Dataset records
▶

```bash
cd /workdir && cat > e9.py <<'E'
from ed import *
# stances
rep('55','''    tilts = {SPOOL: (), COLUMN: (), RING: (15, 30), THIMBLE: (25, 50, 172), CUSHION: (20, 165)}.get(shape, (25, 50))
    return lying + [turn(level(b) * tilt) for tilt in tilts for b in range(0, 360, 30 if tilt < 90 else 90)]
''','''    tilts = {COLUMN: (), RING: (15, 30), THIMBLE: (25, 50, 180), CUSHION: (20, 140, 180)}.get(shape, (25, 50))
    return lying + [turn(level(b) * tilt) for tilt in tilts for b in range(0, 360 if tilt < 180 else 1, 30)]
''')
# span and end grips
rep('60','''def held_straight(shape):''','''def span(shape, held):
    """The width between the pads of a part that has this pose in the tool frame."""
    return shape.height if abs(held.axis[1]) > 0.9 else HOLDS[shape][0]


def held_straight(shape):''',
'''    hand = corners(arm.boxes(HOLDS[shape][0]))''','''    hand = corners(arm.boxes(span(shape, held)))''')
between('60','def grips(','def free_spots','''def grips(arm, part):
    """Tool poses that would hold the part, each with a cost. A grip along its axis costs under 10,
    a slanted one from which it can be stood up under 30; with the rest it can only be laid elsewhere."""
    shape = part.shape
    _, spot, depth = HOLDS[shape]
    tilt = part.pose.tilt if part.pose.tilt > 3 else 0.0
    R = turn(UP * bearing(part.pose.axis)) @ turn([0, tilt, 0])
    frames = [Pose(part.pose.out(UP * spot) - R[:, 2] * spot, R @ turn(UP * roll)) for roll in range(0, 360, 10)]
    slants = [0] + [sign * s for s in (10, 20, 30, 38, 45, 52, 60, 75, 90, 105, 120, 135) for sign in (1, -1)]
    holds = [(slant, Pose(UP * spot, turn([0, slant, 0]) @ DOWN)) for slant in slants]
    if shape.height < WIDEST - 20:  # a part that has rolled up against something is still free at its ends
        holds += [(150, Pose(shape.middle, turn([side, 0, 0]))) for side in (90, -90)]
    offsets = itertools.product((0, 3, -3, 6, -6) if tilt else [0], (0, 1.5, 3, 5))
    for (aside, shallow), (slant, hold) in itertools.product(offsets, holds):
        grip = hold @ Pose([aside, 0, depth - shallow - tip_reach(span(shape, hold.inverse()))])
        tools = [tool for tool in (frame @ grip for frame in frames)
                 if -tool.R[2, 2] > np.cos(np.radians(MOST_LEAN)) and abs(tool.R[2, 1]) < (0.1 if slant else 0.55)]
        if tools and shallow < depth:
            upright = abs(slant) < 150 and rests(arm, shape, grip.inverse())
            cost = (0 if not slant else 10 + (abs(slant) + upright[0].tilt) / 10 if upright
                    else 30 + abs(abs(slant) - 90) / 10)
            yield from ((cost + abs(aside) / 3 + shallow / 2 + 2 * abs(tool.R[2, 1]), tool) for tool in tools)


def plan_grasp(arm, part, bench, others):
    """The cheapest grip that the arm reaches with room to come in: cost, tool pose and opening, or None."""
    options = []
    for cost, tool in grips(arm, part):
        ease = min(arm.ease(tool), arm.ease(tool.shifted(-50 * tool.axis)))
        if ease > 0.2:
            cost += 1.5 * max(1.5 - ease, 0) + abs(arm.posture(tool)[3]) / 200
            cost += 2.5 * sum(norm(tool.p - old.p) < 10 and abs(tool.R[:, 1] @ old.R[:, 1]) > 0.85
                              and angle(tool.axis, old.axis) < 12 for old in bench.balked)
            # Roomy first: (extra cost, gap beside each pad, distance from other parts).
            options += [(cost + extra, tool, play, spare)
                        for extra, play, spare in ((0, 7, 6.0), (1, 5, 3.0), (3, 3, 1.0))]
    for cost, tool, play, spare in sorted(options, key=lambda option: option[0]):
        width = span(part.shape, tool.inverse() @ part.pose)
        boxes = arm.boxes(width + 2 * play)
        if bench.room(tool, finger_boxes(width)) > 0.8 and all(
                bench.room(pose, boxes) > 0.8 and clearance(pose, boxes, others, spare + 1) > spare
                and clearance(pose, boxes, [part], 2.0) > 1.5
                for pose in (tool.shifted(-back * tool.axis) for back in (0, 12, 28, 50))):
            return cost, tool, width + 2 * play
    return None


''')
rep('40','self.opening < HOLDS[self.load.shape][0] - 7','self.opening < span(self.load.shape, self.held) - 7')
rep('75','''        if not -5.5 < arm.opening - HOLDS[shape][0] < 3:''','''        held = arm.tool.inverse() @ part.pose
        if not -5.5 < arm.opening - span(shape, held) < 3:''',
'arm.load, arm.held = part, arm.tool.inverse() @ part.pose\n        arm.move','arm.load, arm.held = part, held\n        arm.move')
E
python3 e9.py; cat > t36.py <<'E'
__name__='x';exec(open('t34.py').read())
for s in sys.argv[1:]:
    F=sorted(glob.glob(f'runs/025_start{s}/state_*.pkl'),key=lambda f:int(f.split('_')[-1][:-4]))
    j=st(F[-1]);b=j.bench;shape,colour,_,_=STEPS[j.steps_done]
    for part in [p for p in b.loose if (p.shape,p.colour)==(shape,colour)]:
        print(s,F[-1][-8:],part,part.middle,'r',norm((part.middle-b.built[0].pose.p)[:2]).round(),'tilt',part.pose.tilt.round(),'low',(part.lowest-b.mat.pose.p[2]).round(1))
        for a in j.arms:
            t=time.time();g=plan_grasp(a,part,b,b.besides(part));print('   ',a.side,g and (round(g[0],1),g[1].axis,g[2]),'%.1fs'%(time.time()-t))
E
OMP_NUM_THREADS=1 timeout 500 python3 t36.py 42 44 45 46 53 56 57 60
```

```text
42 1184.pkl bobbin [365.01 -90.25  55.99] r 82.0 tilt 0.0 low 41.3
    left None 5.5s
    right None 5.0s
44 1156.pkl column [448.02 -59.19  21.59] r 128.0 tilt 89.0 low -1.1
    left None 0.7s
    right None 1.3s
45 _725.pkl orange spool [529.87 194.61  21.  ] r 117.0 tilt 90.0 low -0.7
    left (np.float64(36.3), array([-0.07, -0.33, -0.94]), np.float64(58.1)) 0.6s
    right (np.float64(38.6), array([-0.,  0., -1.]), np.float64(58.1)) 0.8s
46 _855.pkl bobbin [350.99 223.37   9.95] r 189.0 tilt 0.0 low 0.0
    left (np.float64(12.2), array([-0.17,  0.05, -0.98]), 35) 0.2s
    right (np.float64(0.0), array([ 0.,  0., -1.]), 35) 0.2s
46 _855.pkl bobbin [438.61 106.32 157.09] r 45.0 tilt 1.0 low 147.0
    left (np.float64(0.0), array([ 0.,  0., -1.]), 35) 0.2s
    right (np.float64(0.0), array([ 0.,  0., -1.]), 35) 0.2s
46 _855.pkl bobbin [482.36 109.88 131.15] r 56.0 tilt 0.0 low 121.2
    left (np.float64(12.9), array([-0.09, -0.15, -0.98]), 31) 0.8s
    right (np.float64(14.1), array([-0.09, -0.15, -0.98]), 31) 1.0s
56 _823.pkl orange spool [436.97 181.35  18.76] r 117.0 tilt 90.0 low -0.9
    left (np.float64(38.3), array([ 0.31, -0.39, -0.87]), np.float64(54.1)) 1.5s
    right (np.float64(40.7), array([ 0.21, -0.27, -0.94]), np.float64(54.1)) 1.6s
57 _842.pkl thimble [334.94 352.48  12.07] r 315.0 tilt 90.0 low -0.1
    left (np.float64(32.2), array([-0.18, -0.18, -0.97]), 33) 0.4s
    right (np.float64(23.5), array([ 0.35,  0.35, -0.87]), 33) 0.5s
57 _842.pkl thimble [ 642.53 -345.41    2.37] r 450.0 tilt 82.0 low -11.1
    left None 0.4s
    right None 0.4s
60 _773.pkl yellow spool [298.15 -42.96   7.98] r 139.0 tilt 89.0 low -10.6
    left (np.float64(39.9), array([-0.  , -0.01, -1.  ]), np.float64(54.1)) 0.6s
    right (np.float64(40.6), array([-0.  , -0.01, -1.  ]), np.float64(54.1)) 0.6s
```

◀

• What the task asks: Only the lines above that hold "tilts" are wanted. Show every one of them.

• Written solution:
rep('55','''    tilts = {SPOOL: (), COLUMN: (), RING: (15, 30), THIMBLE: (25, 50, 172), CUSHION: (20, 165)}.get(shape, (25, 50))
    return lying + [turn(level(b) * tilt) for tilt in tilts for b in range(0, 360, 30 if tilt < 90 else 90)]
''','''    tilts = {COLUMN: (), RING: (15, 30), THIMBLE: (25, 50, 180), CUSHION: (20, 140, 180)}.get(shape, (25, 50))
    return lying + [turn(level(b) * tilt) for tilt in tilts for b in range(0, 360 if tilt < 180 else 1, 30)]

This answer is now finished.